There were higher number of diabetics with HbA1c levels ≥6.5% which is similar to the observation in the study done by Kodiatte et al. [11] This might have been due to poor dietary practices and lack of knowledge regarding the diet and exercise regimens that ought to be followed in diabetes. Ozder and Eker [19] also concluded that as glycemic control improves, HbA1c and MPV tends to decrease. Therefore, it may be concluded that glycemic control improves platelet activity and function and may delay possible diabetic vascular complications.

Limitations of the Study

Follow up of the cases was not possible to determine the prognostic significance of our findings. Platelet function tests could not be conducted on the sample to substantiate our findings further. Patients with qualitative disorders and reactive causes for raised platelets were not assessed that constitute a minor role.

Conclusion

Our study suggest that increased platelet volume indices and larger platelets contributes to the prothrombotic state in diabetes mellitus. Because larger platelets are hemostatically more active, therefore its presence probably is a risk factor for developing diabetic vascular complications. Platelets with larger platelets can be easily identified during routine hematological analysis as MPV, PDW and P-LCR are generated as by product of the automated blood counts. Hence, MPV, PDW and P-LCR would be a useful prognostic marker of vascular complications in diabetes. Therefore, the derived cut off values of platelet indices MPV, PDW and P-LCR studied for vascular complications to warn the diabetes patients compared to non-diabetics were 9.6, 12.2 fl and 18.4%. However, the increased MPV, PDW and P-LCR as the cause or the end result of vascular complications needs to be further explored. Thus, platelet volume indices MPV, PDW and P-LCR provides an important, simple, effortless and cost effective tool which can be useful in predicting an impending thrombotic state and vascular complications of diabetes.

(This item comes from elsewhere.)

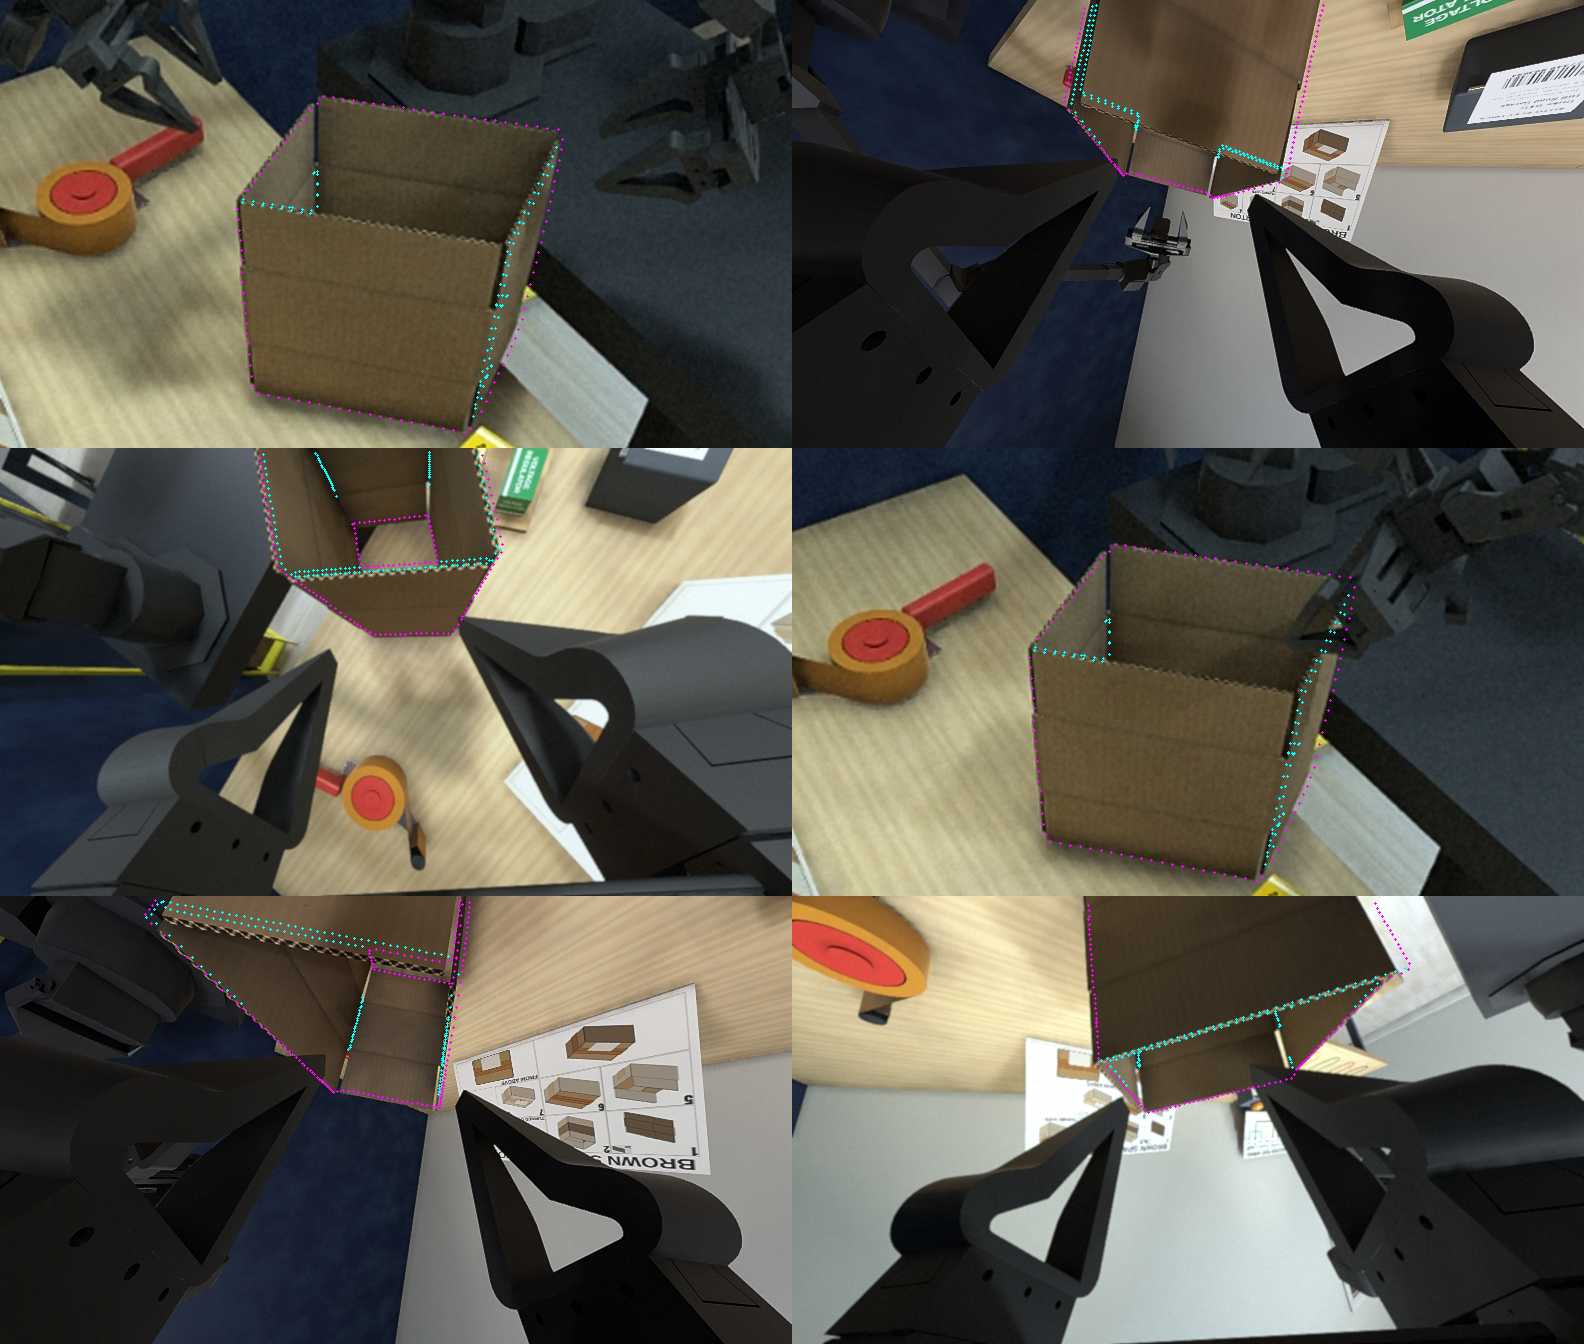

Compliance with Ethical Standards

Conflict of interest

Author Dr. Kumari Shilpi declares that she has no conflict of interest. Author Dr. R. M. Potekar declares that he has no conflict of interest.

Ethical Approval

All procedures performed in studies involving human participants were in accordance with the ethical standards of the institutional and national research committee and with the 1964 Helsinki declaration and its later amendments or comparable ethical standards.

Informed Consent

Informed consent was obtained from all individual participants included in the study.